Поздно ночью пришли с обнажения все ребята, мокрые (попали под дождь), но очень довольные: Юра наконец-то убил оленя, молодого телка лет трех-четырех. Кроме того, на блесну он поймал трех здоровенных ленков, одного килограмма на два, двух других – килограмма по полтора, так что рюкзаки у всех троих тяжеленные (Саня с Геной принесли еще и образцы.)
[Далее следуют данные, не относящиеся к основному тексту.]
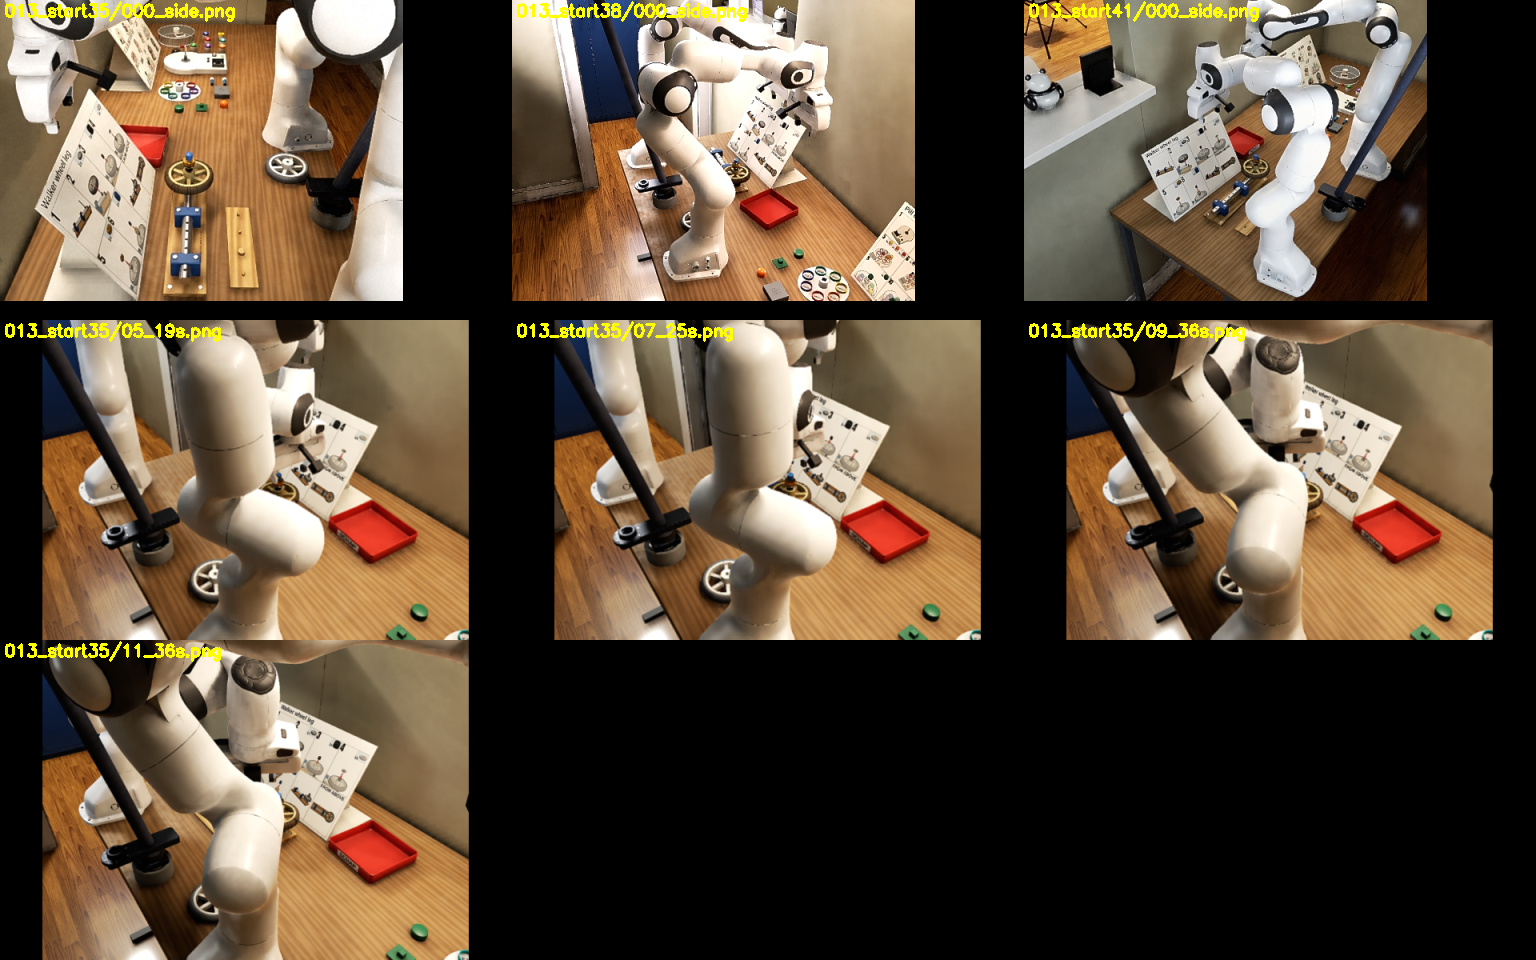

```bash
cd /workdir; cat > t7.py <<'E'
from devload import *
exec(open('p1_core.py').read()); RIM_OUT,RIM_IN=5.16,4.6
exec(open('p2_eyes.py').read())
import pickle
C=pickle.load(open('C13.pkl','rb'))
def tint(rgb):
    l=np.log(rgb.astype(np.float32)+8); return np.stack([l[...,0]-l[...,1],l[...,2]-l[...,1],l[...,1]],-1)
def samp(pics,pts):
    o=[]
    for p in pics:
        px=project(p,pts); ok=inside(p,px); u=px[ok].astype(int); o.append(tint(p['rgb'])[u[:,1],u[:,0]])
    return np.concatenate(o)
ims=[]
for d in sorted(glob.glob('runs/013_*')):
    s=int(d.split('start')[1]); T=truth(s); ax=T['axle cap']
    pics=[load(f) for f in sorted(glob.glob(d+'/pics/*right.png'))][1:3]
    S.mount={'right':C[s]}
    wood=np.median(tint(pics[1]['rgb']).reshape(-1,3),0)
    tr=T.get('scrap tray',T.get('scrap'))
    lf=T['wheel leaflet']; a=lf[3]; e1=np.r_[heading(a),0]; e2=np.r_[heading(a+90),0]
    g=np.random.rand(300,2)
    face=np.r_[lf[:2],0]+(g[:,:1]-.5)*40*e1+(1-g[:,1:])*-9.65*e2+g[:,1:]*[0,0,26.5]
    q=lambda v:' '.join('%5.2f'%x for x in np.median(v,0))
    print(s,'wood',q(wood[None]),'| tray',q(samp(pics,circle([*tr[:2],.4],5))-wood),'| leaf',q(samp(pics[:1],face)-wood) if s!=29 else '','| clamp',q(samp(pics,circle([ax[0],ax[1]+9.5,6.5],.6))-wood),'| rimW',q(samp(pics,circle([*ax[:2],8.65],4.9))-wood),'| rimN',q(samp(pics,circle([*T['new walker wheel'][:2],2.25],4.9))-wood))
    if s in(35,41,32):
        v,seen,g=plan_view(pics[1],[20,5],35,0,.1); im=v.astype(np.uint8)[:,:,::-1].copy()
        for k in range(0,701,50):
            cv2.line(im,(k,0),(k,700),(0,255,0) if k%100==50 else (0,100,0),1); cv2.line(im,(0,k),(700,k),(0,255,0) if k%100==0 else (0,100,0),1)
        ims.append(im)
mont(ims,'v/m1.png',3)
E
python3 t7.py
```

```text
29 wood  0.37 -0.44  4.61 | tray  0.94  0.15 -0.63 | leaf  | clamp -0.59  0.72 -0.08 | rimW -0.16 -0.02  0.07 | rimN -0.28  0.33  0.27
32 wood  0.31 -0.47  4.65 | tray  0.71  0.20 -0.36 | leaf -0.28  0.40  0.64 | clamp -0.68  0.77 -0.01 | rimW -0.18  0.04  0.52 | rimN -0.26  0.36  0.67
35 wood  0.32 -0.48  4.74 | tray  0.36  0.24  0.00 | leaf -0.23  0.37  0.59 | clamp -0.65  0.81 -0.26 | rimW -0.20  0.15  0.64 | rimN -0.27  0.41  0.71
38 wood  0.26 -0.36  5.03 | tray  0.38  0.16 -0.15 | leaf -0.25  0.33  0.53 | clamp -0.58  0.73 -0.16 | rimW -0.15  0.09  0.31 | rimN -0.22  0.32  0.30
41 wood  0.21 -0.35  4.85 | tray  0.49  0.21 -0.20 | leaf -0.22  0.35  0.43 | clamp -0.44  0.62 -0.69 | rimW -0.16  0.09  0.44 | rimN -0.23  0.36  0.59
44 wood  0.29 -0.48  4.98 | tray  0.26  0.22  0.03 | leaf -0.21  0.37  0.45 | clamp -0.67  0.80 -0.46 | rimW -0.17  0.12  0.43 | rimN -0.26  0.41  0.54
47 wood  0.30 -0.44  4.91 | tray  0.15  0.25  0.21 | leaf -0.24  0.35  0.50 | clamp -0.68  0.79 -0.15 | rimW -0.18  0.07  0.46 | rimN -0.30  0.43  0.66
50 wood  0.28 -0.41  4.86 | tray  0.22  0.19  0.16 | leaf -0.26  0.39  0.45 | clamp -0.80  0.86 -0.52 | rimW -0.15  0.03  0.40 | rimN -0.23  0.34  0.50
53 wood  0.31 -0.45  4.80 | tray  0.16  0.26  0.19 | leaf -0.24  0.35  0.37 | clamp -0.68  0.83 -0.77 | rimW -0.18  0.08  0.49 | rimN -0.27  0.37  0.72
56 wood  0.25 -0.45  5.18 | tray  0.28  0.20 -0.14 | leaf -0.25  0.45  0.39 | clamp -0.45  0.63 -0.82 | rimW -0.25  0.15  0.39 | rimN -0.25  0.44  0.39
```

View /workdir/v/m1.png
– Устали? – участливо спросил Колька, волоком оттаскивая рюкзаки в складскую палатку.
– Каждый день бы такую усталость! – весело усмехнулся Гена.
Юра весел, возбужден удачей, рассказывает мне:
– Амун это, а не карабин. Я ведь уже третьего дня одного оленя из-за него упустил. Мушка черт-те куда сбита. С упора бил, метров на сто – сто пятьдесят – и все мимо, так и ушел тогда олешек. Это уже я потом догадался: снял с себя штормовку, на сук повесил и пристрелял в нее карабин. Сбил мушку в другую сторону, сколько можно было, да еще опережение вычислил. Противно, правда, эдак-то охотиться: в пустое место целишь, а не в зверя. Я и этого оленя клал – семь патронов истратил. Двумя первыми рога ему пообломал, третьим – нижнюю челюсть вместе с языком отшиб и только четвертым в брюхо угодил. Нет, с таким карабином я на медведя не пойду. Только с жаканом.
Вечером по случаю почина в охоте Саня налил всем (кроме Кольки, разумеется) по стопочке разбавленного спирта.
Уже поздно ночью к нам в канаву опять заплыли два ленка (видимо, они же, вчерашние). Юра взял свою блесну и в две минуты выловил обоих.